Em 2009, mais de 10.500 trabalhadores de Gana, Senegal, Costa do Marfim, Nigéria e Mali, com ou sem papel – e outros, vindos dos países do Leste europeu, recentemente integrado à União Europeia – trabalharam na região contra 800, em 1989. Só durante o ano de 2009, o número cresceu 30%.
Em geral clandestinos, sem contrato de trabalho, recebendo entre 20 e 25 euros por dia – metade do que ganha um trabalhador regular local – ou um euro por caixote de laranjas, eles trabalham dez horas por dia, de manhã até o entardecer. O “capo” (chefe), que os contrata por jornada de trabalho, fica com parte dos ganhos. Intermediário entre o dono da terra e o operário agrícola, o capo ocupa um lugar central no sistema de recrutamento, influenciado pelo crime organizado, ao qual ele está em geral ligado, em especial nas grandes explorações agrícolas que empregam os “braccianti” africanos.
A partir de 2008-2009, concentrado na Planície de Gioia Tauro – com uma mão de obra numerosa, explorada pela máfia ‘Ndrangheta –, o setor de cítricos mergulhou numa crise sem precedentes. “A queda constante do preço da laranja industrializada, maior parte da produção da planície, tornou-se vertiginosa, chegando ao patamar de 5 cêntimos de euro por quilo”, explica Antonino Inuso, presidente da Confederação Italiana de Agricultores (CIA) da província de Reggio di Calabria. “Só no segundo semestre de 2009, o ganho médio dos agricultores da planície diminuiu 25%.”
Queda dos preços internacionais, forte concorrência de laranjas estrangeiras (sobretudo vindas do Brasil) e fim do preço garantido pela Política Agrícola Comum (PAC): todos esses motivos contribuíram para a degradação da rentabilidade do cultivo de cítricos.
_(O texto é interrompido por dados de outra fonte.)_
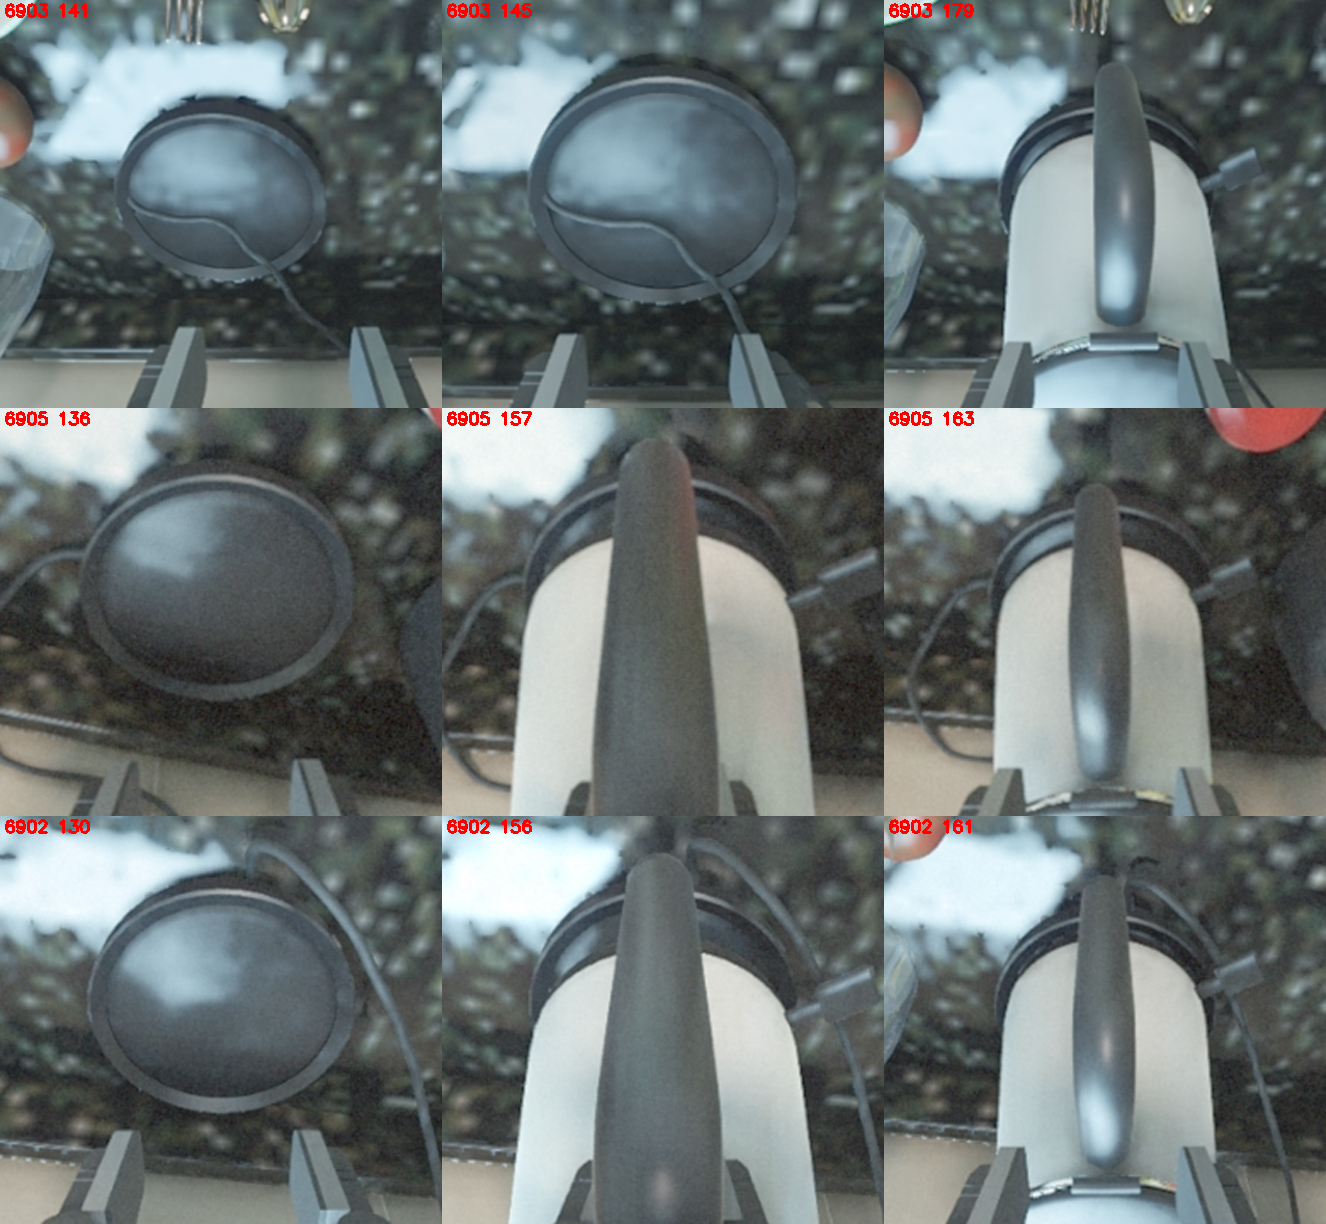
Eleição de prefeitos e conselheiros municipais amigos, controle da administração e empresas de gestão de serviços: práticas que se inscrevem em uma longa tradição da ‘Ndrangheta. Na cultura de cítricos, ela impõe seu preço de venda aos produtores e controla o setor de transformação, transporte e comercialização. Todo o processo está corrompido pelo monopólio mafioso: “Um quilo de laranjas para consumo direto é vendido a 50 centavos de euro pelo agricultor ao comerciante. Esse preço é imposto pela máfia que controla a distribuição e o mercado. Nenhum agricultor consegue vender sua produção por outro preço. E, desse preço, 8 centavos representam o custo de trabalho – 4 centavos quando é sem carteira assinada. Na ponta dessa cadeia, o quilo chega a ser revendido por 2,50 euros, no supermercado”, explica o “comissário extraordinário”3de Rosarno, Domenico Bagnato.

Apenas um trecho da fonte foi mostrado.